Date
3-10-2026
Department
School of Education
Degree
Doctor of Philosophy in Education (PhD)
Chair
Ellen Ziegler
Keywords
corequisite, remedial, developmental, mathematics, support, self-efficacy, reciprocal determinism
Disciplines
Education | Educational Methods
Recommended Citation
Fleming, Johnny Reed, "Self-Efficacy Traits of First Year Corequisite Math Students: A Phenomenological Study" (2026). Doctoral Dissertations and Projects. 7989.

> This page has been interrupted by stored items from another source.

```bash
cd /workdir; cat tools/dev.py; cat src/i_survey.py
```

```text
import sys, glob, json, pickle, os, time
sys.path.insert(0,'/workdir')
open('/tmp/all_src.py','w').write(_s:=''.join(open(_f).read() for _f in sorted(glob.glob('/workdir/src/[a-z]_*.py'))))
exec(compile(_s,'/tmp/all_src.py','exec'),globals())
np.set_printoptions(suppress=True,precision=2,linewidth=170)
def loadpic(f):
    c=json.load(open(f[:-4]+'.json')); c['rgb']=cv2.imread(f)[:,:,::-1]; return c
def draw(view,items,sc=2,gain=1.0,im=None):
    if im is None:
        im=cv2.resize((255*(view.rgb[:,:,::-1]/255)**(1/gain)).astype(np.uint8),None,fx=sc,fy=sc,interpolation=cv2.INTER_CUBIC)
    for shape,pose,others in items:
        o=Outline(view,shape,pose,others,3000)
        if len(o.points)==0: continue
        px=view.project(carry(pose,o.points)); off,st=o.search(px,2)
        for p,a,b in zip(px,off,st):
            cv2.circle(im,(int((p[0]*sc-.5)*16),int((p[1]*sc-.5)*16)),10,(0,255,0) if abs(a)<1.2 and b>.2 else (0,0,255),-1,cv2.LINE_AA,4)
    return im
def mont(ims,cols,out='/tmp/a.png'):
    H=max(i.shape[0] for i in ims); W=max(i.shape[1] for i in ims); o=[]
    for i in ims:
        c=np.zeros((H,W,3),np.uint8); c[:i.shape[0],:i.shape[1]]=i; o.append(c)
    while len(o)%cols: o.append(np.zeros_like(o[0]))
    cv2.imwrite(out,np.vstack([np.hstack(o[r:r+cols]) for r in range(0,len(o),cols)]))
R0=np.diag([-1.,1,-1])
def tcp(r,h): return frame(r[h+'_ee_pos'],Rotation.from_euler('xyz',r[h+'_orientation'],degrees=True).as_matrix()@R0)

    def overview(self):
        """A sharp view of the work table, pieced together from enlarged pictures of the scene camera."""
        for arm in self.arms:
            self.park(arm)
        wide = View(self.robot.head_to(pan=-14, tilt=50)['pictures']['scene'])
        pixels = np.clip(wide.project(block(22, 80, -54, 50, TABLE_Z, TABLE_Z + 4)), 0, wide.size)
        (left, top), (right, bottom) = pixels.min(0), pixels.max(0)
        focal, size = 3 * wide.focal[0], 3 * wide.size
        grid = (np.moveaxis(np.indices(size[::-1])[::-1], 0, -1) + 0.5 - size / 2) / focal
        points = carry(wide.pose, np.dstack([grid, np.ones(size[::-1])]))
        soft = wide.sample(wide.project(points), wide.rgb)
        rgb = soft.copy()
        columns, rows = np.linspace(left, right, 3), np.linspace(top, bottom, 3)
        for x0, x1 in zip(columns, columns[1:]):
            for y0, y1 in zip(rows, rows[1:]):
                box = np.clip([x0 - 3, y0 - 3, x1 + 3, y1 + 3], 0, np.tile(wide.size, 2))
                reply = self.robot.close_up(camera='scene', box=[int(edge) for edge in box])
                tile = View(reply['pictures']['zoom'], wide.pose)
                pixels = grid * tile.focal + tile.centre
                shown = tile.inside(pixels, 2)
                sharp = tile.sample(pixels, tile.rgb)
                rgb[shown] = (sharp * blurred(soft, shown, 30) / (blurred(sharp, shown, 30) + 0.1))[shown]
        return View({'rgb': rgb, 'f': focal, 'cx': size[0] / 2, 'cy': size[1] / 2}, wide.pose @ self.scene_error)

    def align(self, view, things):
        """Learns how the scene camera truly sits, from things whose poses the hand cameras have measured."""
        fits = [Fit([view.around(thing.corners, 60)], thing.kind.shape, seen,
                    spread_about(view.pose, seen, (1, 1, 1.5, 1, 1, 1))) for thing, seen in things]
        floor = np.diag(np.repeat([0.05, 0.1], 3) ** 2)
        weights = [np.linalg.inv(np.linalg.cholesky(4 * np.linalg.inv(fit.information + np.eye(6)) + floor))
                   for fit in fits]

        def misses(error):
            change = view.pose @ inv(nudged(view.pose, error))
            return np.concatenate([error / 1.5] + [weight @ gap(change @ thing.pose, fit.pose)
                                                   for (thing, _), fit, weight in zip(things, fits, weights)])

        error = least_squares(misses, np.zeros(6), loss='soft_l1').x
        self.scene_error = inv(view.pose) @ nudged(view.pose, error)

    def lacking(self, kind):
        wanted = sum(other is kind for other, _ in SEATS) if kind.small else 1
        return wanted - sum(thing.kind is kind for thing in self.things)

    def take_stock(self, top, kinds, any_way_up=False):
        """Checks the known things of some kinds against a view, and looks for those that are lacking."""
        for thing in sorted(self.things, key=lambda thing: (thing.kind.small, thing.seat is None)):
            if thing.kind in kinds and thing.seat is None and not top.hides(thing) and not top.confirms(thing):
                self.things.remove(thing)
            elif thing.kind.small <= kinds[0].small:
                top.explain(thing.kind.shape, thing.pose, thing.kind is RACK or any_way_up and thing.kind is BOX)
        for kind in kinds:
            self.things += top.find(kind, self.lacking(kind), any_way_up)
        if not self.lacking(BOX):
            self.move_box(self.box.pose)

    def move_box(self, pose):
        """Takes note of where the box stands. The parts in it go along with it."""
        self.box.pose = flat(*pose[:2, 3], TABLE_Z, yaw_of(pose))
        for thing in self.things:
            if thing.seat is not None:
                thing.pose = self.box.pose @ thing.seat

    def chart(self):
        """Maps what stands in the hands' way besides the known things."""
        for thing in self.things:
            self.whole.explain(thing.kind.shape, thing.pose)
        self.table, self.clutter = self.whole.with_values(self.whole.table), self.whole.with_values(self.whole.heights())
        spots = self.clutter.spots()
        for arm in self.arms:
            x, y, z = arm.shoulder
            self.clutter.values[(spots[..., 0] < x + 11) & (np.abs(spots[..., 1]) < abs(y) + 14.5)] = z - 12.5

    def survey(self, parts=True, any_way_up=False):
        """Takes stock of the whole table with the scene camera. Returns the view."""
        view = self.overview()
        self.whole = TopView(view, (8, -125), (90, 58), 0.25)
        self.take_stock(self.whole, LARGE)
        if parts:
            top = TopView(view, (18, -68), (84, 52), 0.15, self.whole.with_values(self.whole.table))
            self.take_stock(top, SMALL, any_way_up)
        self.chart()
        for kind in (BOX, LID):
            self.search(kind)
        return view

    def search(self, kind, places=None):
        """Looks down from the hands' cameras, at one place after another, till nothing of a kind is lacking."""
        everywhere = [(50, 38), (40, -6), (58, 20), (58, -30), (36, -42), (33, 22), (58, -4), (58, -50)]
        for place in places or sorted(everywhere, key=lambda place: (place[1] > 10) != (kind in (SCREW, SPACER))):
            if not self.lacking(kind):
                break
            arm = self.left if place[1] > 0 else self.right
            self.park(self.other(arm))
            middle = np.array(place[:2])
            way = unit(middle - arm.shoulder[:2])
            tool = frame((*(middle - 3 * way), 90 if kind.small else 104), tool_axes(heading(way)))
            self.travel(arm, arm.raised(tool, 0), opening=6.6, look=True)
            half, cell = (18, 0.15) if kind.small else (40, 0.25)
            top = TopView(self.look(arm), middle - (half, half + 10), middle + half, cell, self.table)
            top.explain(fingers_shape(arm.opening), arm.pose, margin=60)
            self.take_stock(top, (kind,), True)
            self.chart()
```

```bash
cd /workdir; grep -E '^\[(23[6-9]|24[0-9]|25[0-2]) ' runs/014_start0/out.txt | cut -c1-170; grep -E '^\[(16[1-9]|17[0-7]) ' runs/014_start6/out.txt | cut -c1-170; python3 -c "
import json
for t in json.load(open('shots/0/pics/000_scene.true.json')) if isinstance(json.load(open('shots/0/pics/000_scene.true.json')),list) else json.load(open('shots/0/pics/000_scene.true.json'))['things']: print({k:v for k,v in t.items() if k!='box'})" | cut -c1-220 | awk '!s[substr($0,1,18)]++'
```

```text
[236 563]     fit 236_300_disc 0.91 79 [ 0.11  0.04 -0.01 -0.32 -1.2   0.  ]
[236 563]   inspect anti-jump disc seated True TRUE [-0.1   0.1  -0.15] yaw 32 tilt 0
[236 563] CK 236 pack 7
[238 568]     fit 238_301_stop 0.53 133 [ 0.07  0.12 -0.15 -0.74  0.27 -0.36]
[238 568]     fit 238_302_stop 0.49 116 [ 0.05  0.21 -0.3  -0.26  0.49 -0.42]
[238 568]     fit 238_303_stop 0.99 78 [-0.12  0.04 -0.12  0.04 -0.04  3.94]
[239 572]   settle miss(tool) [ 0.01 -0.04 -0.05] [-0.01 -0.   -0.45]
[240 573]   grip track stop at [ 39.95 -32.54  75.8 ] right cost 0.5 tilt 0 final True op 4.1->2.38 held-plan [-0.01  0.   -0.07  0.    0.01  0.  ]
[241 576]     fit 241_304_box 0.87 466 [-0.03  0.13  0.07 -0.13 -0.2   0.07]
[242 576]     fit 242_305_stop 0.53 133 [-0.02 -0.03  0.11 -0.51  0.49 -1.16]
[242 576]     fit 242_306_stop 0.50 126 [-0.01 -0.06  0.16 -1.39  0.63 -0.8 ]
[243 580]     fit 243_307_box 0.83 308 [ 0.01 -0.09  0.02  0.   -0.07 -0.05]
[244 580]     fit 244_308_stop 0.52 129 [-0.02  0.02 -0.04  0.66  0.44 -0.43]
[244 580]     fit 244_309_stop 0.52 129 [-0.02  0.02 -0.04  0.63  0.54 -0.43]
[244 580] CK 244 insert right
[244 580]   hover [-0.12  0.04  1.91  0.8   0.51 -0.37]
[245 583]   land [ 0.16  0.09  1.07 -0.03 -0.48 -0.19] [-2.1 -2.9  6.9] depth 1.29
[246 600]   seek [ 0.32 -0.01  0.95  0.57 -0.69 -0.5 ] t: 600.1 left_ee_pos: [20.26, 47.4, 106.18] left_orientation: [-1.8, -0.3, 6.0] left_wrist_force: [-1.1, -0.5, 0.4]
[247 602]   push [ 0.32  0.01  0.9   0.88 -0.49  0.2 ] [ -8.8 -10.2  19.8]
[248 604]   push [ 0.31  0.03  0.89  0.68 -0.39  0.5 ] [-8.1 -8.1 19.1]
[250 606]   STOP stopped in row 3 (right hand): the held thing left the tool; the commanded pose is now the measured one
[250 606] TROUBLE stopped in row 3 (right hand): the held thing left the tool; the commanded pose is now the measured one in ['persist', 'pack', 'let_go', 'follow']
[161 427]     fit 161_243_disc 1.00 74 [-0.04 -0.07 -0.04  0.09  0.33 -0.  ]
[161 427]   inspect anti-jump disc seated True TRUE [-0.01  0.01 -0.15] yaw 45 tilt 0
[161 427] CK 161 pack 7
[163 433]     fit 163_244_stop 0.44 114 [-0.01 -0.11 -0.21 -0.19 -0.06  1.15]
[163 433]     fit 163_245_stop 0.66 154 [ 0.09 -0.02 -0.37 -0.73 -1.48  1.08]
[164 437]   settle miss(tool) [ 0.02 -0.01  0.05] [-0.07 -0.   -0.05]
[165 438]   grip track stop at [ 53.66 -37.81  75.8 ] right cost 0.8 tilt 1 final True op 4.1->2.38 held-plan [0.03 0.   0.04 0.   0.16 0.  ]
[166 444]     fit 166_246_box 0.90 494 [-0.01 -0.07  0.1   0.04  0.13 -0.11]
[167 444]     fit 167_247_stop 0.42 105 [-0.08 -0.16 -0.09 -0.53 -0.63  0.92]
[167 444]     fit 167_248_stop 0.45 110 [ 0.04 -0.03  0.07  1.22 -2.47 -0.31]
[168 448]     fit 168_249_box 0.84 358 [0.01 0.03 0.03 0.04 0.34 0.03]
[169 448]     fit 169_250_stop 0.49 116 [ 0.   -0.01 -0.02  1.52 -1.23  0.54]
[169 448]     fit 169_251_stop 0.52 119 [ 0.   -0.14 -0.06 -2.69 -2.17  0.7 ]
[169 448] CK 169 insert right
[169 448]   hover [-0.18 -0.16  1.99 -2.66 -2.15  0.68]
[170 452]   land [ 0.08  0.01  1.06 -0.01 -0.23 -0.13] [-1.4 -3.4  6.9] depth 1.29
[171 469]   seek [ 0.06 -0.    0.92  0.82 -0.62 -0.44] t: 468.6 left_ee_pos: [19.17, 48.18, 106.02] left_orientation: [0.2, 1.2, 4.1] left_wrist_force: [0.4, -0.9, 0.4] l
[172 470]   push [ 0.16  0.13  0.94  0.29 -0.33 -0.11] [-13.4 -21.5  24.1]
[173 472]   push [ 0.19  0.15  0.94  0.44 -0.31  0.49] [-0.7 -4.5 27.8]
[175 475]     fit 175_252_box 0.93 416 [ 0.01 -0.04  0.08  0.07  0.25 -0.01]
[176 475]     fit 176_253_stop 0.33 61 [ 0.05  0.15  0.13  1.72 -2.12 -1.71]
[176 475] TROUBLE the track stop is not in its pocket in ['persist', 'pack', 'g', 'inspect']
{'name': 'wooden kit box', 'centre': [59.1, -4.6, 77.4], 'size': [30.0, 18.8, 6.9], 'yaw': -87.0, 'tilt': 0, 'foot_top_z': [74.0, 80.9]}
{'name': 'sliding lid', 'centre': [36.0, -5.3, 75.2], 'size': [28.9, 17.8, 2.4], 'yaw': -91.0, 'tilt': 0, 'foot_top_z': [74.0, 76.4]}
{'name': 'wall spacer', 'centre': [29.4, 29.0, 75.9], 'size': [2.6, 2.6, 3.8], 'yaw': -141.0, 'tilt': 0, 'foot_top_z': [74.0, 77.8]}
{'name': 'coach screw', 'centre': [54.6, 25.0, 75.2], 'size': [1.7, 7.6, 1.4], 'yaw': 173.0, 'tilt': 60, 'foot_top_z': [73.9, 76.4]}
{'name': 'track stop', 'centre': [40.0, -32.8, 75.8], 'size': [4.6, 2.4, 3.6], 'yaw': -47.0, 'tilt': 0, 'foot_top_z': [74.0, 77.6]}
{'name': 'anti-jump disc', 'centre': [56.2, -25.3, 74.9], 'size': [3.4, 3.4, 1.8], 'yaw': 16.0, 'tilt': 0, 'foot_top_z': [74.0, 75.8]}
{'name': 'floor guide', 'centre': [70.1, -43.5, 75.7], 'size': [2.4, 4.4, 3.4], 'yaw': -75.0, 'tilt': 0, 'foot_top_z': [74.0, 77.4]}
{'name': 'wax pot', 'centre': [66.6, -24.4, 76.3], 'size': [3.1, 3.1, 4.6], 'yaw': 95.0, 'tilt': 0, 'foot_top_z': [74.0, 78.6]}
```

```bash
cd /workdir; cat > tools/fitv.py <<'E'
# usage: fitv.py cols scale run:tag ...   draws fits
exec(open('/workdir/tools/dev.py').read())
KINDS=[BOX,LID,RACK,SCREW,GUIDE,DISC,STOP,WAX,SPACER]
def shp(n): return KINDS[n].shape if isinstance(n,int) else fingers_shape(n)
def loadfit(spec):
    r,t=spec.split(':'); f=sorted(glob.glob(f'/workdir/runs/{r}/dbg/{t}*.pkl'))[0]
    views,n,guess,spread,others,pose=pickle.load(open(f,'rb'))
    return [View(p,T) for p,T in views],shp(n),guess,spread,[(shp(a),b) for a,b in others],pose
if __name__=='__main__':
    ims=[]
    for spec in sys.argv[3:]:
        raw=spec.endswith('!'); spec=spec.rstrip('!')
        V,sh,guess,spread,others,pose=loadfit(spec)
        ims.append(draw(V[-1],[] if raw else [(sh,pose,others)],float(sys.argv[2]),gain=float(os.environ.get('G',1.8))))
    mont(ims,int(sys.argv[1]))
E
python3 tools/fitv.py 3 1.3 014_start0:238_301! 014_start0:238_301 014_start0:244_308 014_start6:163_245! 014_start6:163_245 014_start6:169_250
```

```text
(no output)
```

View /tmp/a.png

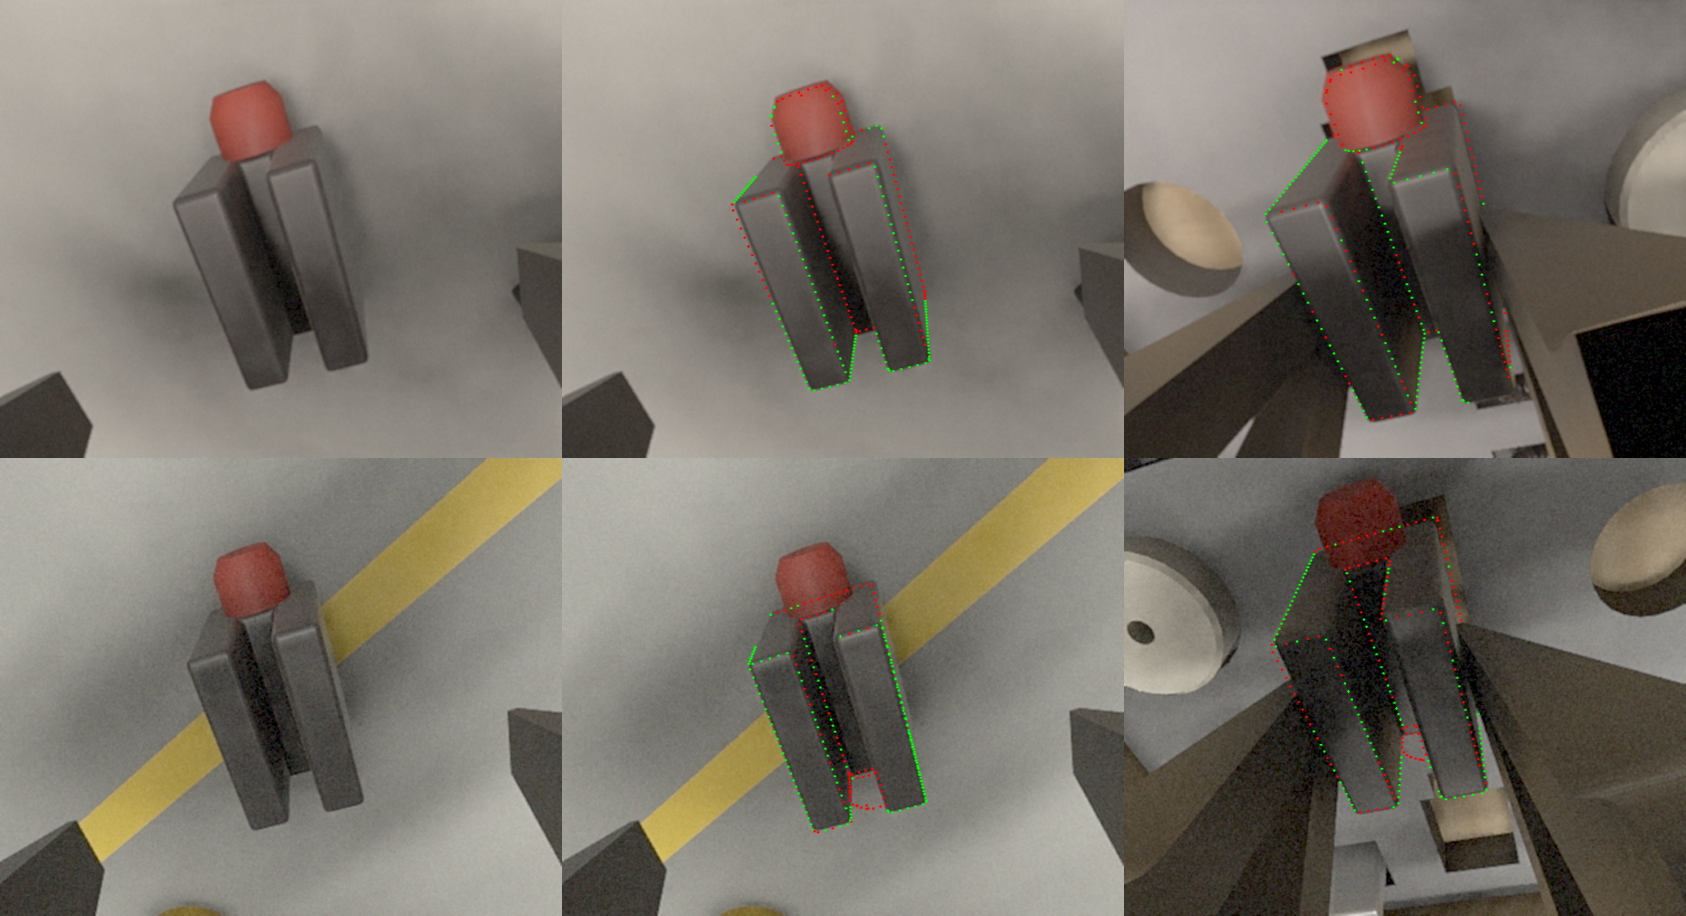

https://digitalcommons.liberty.edu/doctoral/7989
Abstract
The purpose of this phenomenological study was to understand better the self-efficacy traits of first-year corequisite mathematics students at a regional, private, liberal arts university located in central Appalachia. The theory guiding this study is Bandura’s social cognitive theory as it pertains to participants’ beliefs in their ability to succeed in a college-level mathematics course and their perceived self-efficacy and reciprocal determinism regarding that success. The research questions in this study were designed to examine the perceived self-efficacy, factors of reciprocal determinism, and attitudes of students who experienced success in a credit-bearing mathematics course in college while subsequently enrolled in a corequisite support course. Data collection included semi-structured interviews, focus groups, and questionnaires with a sample of 11 students who have successfully completed a college-level mathematics course while subsequently enrolled in a corequisite support course. Data analysis was performed using Moustakas’ modification of the Van Kaam method of analysis. This resulted in coding the data and organizing those codes to identify the following themes: (1) self-assessment, with sub-themes of ability, emotions and attitudes, and confidence, (2) impacts on learning, with sub-themes of self-paced learning, curriculum, support from technology, and support from instructors and peers, and (3) benefits, with sub-themes of real-world applications and soft skills. The findings from the study were that institutions should consider re-evaluating placement in mathematics courses. They should also identify and support instructors in foundational courses who value relational teaching models as well as visual and hands-on methods of teaching mathematics concepts.